Every turbulent era needs its Dante Alighieri, and Ken Auletta, bestselling author and veteran New Yorker columnist has taken on the Italian bard's mantle to descend into the hell that the marketing and advertising industry has become since the advent of digital and social media.
Abandon all hope, ye who enter here.
Auletta decides to "follow the money" right through the concentric circles of hell, reasoning that the best way to understand advertising's current condition is to trace the shrinking advertising revenue of traditional players – revenue that is now fueling Google, Facebook, and a "myriad of other new digital enterprises." Auletta's concern is that interruptive advertising, which has underwritten entertainment, news and product marketing is disappearing, and with it go the economic and commercial benefits that we and the industry's players have so long enjoyed.
The author's research for the book is extensive – approximately 450 recorded interviews (including one with this reviewer).
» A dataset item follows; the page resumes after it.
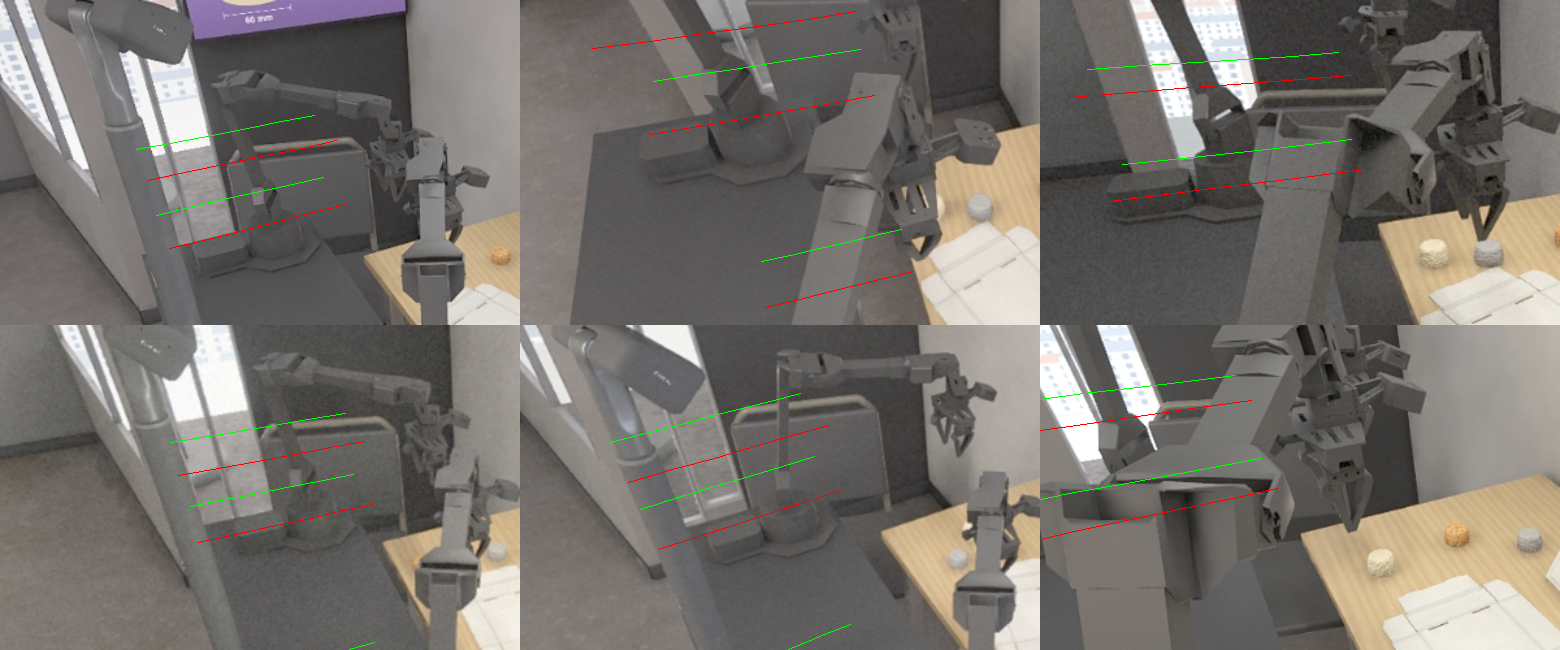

The interviews are both a source of strength and weakness of the book, since many of Auletta's key sources – Martin Sorrell, Irwin Gottlieb, Richard Tobaccowala, Randall Rothenberg, Caroline Everson, Les Moonves, Beth Comstock, Anne Finucane, Bob Greenberg, Keith Weed and Gary Vaynerchuk – are affected by the industry's disruptions, and each source's observations contain elements of disbelief, anger, fear, denial and hope. The advertising industry today has the intellectual and emotional clarity of a mental institution, and one cannot expect to find the truth about the future of mental health by relying on the thoughts of the inmates.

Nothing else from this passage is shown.